The video follows the team as they finalise their spraycan designs, sort out a few technical bugs and begin testing of their light graffiti project.
If you’ve missed the first two video updates from the team then they’re linked below:
Light Hack Crew, Episode 1
Light Hack Crew, Episode 2
Or you can check out their Light Hack Crew team page for all of their updates.
Everything’s GONE BONKERS & BNA-NAS!
This last week has been CHHURRRAZZEE Busy Bee’s & Madcheeze rocking & rolling on the last legs of our design build & finishing the spraycan prototype & fixing the code….ahhh the code…love to hate it…hate to love it. We have had software break-downs, break-throughs & are now finally ready-steady-go SHOWTIME paint the stages & roll out the dirty carpet-
yeeea boooi!
we b’ bringing our LIGHTHACK crew 2 ze London Massive & it’s game set match! GO-TIME!
Passports-CHECK-Flights-CHECK-
CHECK CHECK Us out & what the heck we are about…very soon LONDON!!! LIGHTHACK CREW is looking forward 2 poking yo in the eye with our superbright LED’s!
PEACE LOVE & BNA-NAS xxx
by BNA-NAS on January 31, 2010 at 1:24 pm
Are you still dealing with the gaps in the curves? I’m quite pessimistic that just making the program faster can solve it, there must be some significant delay between each sensor exposure… Remember that cameras are originally supposed to expose just in short periods, you are already lucky that the gaps are so short!

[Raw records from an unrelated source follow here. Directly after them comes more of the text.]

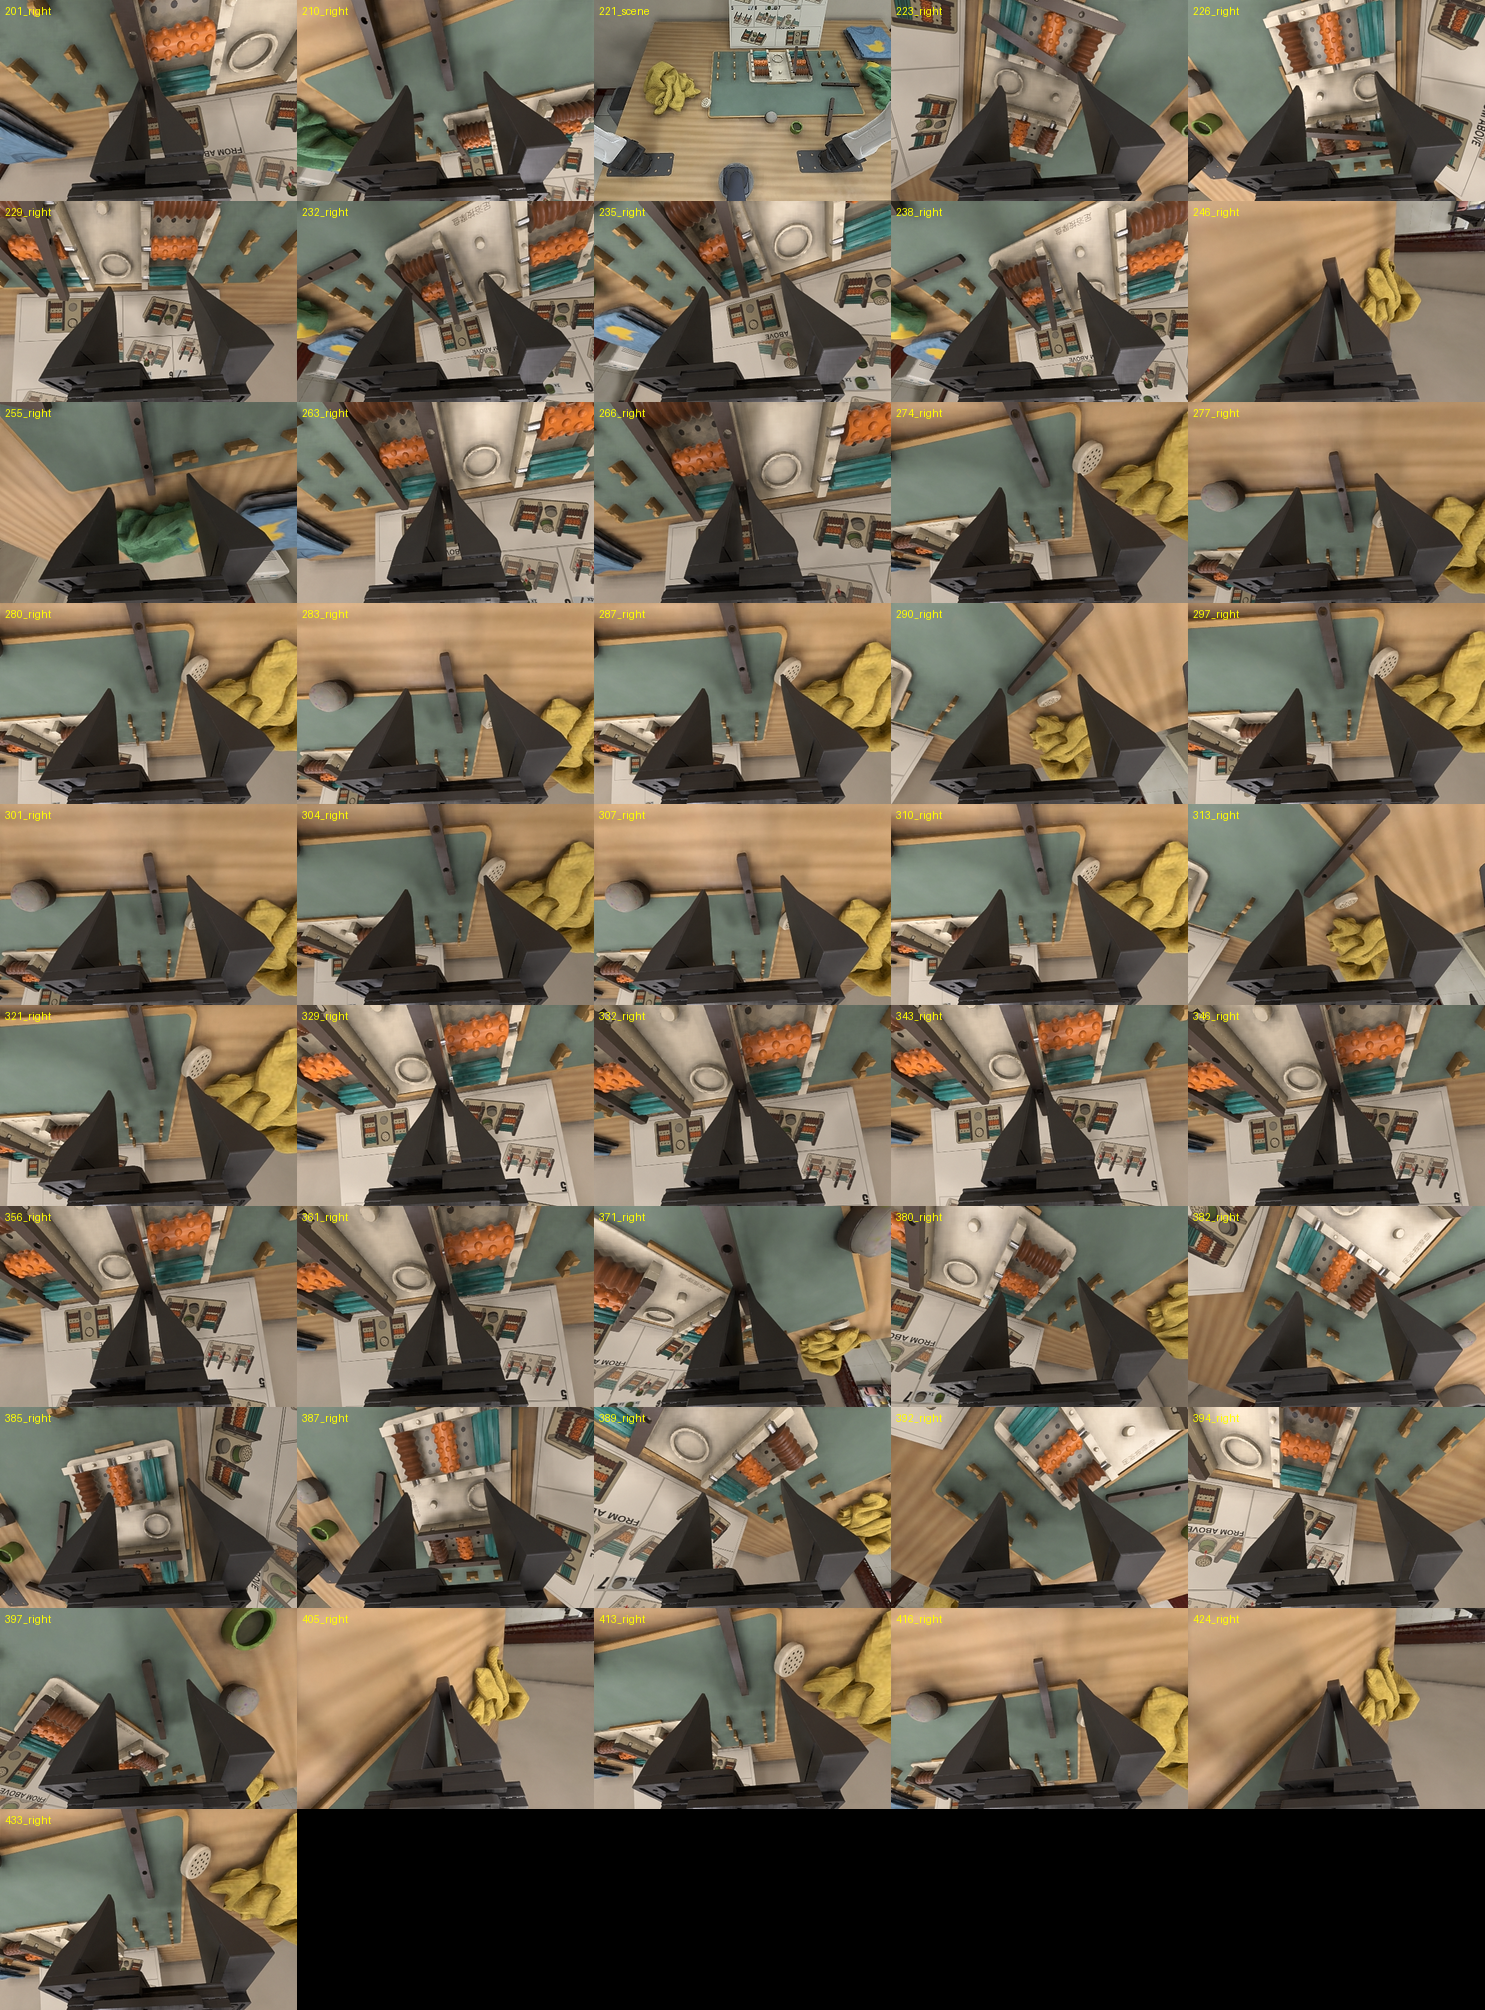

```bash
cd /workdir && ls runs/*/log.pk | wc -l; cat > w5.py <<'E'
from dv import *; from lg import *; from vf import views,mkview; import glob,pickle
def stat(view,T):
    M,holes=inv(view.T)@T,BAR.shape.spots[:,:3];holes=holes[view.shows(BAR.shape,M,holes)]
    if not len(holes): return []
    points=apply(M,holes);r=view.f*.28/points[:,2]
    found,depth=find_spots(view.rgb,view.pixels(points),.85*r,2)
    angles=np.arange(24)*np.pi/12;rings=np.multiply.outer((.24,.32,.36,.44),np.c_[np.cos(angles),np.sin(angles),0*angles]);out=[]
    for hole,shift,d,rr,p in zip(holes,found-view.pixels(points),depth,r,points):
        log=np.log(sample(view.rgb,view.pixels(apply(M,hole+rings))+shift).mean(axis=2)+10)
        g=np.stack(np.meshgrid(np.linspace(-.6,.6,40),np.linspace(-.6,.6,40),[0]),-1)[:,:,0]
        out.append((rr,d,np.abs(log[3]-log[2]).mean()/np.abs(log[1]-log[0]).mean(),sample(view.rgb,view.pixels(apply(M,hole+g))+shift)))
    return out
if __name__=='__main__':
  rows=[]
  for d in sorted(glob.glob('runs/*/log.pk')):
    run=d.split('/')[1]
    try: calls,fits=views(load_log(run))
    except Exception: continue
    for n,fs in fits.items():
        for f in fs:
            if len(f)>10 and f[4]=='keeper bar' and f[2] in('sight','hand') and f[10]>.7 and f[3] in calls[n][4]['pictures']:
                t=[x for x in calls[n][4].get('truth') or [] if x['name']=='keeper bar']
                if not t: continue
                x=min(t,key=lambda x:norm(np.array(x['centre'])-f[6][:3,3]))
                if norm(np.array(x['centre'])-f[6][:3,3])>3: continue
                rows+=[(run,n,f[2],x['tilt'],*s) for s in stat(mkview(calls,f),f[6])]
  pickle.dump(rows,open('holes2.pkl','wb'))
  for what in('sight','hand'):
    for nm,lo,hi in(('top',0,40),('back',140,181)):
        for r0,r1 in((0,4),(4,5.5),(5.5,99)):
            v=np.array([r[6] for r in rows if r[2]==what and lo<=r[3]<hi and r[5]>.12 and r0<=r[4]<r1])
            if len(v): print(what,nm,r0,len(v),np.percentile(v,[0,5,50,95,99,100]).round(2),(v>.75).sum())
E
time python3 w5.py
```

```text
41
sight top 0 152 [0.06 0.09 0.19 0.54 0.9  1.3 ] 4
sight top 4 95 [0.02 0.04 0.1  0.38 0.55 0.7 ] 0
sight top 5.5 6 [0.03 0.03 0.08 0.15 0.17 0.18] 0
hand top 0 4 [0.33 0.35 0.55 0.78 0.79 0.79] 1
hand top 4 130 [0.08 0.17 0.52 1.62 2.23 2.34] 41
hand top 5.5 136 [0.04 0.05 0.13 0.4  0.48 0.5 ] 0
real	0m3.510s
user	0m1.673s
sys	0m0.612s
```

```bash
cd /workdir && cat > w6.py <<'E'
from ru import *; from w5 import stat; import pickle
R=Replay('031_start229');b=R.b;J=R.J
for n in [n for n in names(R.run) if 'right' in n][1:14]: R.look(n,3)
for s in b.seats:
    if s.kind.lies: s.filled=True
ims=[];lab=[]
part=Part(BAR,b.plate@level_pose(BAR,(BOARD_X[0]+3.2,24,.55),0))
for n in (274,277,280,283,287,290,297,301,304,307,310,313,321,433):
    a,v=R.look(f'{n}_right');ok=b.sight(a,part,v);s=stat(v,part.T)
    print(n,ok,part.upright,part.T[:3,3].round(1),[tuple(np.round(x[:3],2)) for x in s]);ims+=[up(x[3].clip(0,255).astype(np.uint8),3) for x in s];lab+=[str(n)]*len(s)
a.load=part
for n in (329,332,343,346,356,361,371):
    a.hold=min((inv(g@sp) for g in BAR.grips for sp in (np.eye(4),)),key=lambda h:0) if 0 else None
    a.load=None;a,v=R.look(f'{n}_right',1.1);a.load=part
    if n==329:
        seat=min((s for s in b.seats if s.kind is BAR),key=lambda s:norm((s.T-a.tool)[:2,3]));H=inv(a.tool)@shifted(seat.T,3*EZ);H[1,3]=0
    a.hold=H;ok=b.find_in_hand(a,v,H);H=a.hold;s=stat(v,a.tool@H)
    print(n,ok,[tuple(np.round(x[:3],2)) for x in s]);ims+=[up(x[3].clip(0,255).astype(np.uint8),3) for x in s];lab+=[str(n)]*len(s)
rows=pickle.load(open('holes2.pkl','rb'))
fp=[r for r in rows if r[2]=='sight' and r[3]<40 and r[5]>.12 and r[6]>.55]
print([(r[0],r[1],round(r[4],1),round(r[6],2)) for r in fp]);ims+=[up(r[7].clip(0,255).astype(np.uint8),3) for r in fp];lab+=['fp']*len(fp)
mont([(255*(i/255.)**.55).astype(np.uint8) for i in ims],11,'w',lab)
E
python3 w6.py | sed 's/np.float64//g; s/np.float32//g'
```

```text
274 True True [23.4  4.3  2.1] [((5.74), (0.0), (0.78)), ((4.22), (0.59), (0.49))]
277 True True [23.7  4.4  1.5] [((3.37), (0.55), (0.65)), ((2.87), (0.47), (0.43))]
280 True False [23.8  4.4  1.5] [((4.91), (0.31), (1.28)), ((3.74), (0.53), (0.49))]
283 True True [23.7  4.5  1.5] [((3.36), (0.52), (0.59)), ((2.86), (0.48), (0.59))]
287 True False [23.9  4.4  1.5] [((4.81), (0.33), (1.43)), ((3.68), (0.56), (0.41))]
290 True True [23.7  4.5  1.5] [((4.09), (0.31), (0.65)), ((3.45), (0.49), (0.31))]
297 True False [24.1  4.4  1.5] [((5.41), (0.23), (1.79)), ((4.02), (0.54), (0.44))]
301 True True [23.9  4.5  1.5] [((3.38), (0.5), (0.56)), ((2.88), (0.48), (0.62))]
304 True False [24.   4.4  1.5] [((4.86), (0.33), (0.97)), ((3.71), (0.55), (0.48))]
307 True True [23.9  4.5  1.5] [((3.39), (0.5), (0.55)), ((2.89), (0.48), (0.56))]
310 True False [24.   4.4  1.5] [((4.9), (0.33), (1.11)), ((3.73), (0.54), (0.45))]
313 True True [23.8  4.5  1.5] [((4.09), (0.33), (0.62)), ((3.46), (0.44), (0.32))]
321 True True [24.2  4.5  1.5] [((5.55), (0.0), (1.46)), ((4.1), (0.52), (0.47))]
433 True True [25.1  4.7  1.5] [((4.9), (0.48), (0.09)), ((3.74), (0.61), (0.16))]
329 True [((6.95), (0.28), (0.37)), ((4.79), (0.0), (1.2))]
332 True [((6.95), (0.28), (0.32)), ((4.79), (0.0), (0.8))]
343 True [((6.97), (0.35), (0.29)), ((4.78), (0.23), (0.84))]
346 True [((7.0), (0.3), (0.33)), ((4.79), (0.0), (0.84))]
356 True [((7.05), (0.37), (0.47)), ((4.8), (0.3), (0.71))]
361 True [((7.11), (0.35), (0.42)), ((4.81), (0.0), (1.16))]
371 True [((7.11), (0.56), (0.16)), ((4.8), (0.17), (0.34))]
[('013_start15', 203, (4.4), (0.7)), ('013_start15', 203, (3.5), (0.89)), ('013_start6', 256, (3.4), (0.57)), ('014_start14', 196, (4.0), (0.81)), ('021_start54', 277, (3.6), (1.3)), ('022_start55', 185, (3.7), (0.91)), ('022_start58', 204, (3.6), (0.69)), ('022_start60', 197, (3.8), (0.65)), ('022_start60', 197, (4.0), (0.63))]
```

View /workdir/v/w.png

If that problem persists, what you need is some kind of processing to close the curve. That is a typical case for the famous morphological “closure” operator, which is a dilation followed by an erosion. These are all complicated names, but there is really nothing to it, the code is simple. Many image processing libraries do that, and it’s not very hard to do it yourself. I know Gimp does it, for example (dilate and erode), you can try and see if that would solve it to you.
Just a simple blurring of the image would already help, and if it ends up looking too blurred, you can blur and de-blur. That should give you the same input in theory, but not in practice, because of the infamous non-linearities and noises that are involved. If after the blurring you perform some kind of non-linear function, like thresholding the image (setting all pixels in a certain range to 255, for example), I’m pretty much sure you will get rid of the gaps.
You may also find that you need to limit the processing just to the area where you are “painting” more recently… But I don’t know exactly how you are working anymore, and if that would be easy or necessary.
by nic on February 1, 2010 at 4:19 pm
The curves already look cool with or without the gaps BTW, I’m just curious about this topic because I like signal processing so much.
Keep pushing!
by nic on February 1, 2010 at 4:21 pm
hey, thanks nic. yeah i know of these tools, just ran out of time to implement them. if u can post a link id love to check out that code.
by madcheeze on February 7, 2010 at 7:43 pm
Does anybody else think that chick in the vid looks like Angelina Jolie’s character from Hackers?